Reunification Day (Foster Care in 5-7-5)

Background image cred: unsplash.com/@jwwhitt

Families are meant to be together. That is the underlying purpose of foster care. Now, that might sound odd. Foster care, after all, usually involves removing a child or children from their home and placing them in another home. The thing is, though, if everything goes well, then the removal and placement is meant to only be temporary.

Reunification is a key word of the fostering world. That is the primary aim and goal of most cases. Often, when a child is removed from his/her home it is because the state, based upon certain guidelines, has deemed the environment unsafe. This could be do to abuse, neglect, severe uncleanliness, or a combination of things. The caseworker becomes not only the worker for the child but for the family (at least in the way things tend to operate in our state).

The worker then tries to provide resources and avenues for the parent(s) to get help and support with the aim of making changes, creating a safe environment, and receiving the child(ren) back.

But as foster parents, if we’re being honest, when reunification day comes, it is bittersweet. Unless the child has bounced from home to home, often by reunification the child has been in your home months, and sometimes even years. You have built a relationship with them. You have advocated for them. You have provided for their physical, emotional, mental, and spiritual well-being. Even with the understanding of temporary, you have been a parent to them. You have grown to love the child as if he/she was your own.

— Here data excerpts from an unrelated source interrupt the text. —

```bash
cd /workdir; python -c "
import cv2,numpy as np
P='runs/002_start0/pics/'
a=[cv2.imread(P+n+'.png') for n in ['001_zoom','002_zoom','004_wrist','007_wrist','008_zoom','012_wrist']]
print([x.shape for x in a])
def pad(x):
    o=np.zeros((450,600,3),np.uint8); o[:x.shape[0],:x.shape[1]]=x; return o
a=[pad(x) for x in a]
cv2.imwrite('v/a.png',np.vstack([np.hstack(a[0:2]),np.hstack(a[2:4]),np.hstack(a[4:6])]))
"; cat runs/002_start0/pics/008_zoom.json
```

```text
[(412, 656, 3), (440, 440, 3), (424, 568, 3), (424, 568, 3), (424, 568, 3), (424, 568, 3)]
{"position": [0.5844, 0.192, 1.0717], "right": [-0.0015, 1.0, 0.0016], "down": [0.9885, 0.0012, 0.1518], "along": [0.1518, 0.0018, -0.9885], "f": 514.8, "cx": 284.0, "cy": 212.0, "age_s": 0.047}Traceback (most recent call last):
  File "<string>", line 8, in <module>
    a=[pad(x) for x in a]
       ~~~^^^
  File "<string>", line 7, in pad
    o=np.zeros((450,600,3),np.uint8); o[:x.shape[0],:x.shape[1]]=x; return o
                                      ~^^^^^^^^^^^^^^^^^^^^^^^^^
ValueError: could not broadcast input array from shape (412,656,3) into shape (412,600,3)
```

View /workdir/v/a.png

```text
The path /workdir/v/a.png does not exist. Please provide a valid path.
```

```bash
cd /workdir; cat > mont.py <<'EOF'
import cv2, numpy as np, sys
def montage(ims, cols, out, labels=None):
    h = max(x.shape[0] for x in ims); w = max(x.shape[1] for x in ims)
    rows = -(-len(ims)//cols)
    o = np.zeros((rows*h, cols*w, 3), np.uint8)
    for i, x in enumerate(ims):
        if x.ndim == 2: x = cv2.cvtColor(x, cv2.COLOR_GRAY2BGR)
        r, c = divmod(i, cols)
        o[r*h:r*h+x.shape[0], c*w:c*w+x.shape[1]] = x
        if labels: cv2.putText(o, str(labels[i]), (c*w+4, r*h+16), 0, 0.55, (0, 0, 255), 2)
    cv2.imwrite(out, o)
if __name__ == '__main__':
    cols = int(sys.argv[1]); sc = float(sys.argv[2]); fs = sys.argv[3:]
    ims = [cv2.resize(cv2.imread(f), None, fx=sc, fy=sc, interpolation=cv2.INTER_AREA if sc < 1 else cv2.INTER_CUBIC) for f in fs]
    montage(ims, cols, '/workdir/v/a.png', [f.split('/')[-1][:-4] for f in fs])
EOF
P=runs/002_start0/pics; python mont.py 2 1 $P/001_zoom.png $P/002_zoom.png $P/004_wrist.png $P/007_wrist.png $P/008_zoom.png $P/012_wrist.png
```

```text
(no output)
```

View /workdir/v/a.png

You know reunification is the goal. You watch the happy smiles and warm embraces of parent and child, and you do so with a smile of your own. This is how it is meant to be–families together. Yet, as that child climbs into the car to drive off with mom or dad, a piece of your heart drives away.

It hurts. Often, you cry.

Sometimes, the parent will continue a relationship with you, you’ll get updates, and even get to spend time with the children. It is awesome when they continue to be a part of your life. Sometimes, though, the parent doesn’t, and the truth is they’re under no obligation to. It hurts, but you learn to accept it.

There is pain and there is joy. It is a mixed reality.

But then, you do it again, willfully putting your heart on the line, because you know there are children out there in need of a momentary place to stay until their families can be made whole once more.